2. Besondere rechtliche oder tatsächliche Schwierigkeiten im Sinne des § 124 Abs. 2 Nr. 2 VwGO, die über das in vergleichbaren Fällen übliche Maß hinausgehen und deren Klärung deshalb die Durchführung eines Berufungsverfahrens erfordert, hat die Klägerin nicht aufgezeigt. Der bloße Hinweis auf die zitierte Entscheidung des OVG Münster genügt insoweit nicht.

3. Eine Zulassung der Berufung wegen grundsätzlicher Bedeutung im Sinne von § 124 Abs. 2 Nr. 3 VwGO kommt nicht in Betracht. Sie scheitert bereits daran, dass die Klägerin keine entscheidungserhebliche Rechts- oder Tatsachenfrage von grundsätzlicher Bedeutung formuliert, die zu ihrer Klärung der Durchführung eines Berufungsverfahrens bedarf. Der Hinweis auf die zitierte Entscheidung des OVG Münster ersetzt eine solche Rechts- oder Tatsachenfrage nicht. Überdies ist weder ersichtlich noch dargelegt, dass das angegriffene Urteil inhaltlich von der Entscheidung des OVG Münster abweicht.

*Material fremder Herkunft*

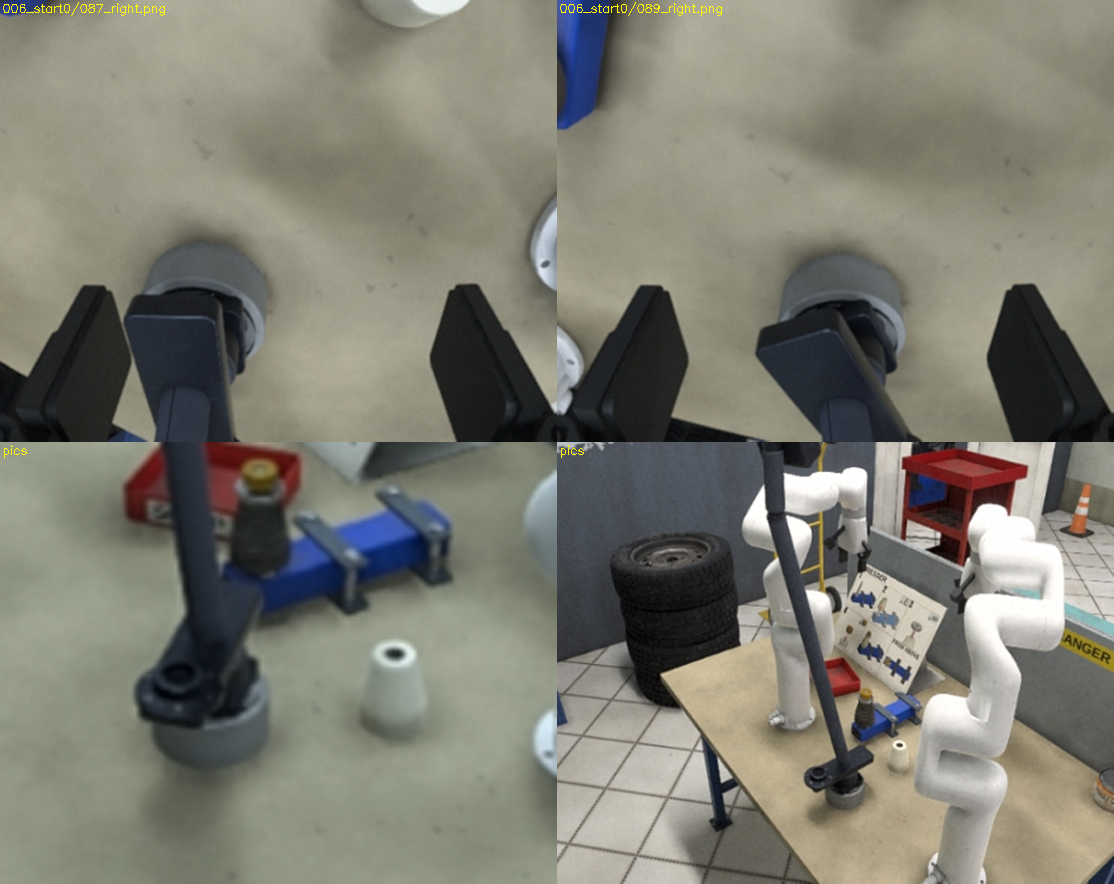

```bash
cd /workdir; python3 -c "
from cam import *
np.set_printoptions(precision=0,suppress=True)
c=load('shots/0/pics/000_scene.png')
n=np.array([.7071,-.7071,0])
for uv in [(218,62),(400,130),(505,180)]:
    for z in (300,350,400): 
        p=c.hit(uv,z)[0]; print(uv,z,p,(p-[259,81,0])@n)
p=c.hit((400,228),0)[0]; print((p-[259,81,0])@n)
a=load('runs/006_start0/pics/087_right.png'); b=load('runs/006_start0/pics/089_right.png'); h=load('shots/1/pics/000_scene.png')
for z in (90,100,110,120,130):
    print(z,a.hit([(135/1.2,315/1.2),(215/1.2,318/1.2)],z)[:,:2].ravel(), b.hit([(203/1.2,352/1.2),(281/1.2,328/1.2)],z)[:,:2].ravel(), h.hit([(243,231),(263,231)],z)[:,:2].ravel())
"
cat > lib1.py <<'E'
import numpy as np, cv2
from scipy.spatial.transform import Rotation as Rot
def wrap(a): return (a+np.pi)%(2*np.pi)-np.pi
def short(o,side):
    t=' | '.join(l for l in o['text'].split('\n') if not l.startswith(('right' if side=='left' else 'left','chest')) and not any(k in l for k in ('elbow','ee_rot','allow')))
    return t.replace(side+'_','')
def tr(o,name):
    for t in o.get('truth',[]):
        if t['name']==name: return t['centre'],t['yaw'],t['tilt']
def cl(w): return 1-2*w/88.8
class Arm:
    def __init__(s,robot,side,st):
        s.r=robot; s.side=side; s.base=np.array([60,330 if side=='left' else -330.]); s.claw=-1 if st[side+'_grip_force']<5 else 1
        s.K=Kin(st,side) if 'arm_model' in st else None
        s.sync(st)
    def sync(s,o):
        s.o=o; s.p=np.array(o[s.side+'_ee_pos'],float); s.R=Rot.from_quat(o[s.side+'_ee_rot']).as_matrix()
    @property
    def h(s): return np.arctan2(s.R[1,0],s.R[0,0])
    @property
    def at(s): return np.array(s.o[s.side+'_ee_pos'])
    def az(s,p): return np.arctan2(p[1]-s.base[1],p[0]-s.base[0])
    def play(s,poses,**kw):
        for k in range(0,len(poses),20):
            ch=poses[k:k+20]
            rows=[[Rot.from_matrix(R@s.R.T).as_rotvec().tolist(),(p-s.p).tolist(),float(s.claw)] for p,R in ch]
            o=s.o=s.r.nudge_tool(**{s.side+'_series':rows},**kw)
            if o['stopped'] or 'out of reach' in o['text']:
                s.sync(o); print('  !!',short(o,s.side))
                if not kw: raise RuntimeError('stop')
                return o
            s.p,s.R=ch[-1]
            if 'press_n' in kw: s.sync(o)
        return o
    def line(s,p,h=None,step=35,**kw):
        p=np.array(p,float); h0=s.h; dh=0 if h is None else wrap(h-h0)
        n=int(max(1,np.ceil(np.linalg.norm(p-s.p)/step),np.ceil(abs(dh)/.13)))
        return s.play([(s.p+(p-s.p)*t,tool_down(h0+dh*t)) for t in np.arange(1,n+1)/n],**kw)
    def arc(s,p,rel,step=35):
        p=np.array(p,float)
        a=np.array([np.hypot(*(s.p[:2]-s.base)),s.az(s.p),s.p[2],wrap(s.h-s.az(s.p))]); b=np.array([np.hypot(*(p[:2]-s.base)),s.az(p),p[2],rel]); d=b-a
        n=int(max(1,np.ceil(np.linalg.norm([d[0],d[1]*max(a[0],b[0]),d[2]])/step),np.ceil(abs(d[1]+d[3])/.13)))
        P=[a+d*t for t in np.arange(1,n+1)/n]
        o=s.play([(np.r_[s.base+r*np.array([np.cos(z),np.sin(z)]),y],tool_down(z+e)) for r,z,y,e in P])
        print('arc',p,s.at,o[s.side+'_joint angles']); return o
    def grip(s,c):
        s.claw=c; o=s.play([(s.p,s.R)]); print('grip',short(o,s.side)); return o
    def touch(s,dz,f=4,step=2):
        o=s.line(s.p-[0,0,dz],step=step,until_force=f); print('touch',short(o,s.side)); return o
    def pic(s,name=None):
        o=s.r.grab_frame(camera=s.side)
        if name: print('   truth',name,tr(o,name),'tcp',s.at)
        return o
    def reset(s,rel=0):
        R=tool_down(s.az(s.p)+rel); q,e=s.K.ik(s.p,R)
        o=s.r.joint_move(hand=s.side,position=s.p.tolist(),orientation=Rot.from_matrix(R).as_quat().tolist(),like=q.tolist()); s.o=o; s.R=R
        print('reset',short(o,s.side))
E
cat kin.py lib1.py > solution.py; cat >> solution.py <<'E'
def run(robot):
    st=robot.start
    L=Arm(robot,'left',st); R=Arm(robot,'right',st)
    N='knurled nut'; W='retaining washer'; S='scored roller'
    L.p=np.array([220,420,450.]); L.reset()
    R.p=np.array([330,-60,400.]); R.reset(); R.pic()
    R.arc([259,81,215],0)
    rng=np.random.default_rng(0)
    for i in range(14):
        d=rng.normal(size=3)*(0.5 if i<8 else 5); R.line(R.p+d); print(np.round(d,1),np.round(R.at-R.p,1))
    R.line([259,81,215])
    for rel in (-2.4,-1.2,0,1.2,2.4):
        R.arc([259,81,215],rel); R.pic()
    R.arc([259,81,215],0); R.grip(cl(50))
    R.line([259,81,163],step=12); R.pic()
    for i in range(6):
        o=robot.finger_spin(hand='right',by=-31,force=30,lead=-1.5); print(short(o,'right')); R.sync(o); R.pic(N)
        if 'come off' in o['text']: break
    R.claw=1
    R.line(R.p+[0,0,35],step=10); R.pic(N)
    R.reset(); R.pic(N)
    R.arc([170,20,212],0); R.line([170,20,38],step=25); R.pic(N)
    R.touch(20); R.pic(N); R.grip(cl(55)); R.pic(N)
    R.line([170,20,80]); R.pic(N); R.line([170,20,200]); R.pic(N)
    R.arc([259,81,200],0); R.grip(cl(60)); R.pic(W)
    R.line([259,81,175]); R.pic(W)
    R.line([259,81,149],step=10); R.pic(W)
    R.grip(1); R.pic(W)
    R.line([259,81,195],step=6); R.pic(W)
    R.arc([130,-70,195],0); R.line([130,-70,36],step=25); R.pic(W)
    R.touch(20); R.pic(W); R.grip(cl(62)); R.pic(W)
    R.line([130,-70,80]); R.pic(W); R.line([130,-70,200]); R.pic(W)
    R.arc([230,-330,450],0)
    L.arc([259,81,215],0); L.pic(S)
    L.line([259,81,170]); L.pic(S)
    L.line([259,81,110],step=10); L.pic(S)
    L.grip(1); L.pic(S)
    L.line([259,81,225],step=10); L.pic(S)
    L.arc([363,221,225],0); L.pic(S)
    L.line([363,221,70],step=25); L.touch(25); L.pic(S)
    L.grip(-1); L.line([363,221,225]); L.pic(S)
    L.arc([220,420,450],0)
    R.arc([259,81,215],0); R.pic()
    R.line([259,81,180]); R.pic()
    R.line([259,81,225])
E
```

Hierzu hätte u.a. dargelegt werden müssen, dass die Entscheidung auf einem Sachverhalt beruht, der mit dem hier gegebenen vergleichbar ist. Auch daran fehlt es.

4. Die Kostenentscheidung folgt aus § 154 Abs. 2 VwGO. Die Streitwertfestsetzung beruht auf § 47 Abs. 1 und 3, § 52 Abs. 1 GKG.

Dieser Beschluss ist unanfechtbar (§ 152 Abs. 1 VwGO, § 68 Abs. 1 Satz 5 in Verbindung mit § 66 Abs. 3 Satz 3 GKG).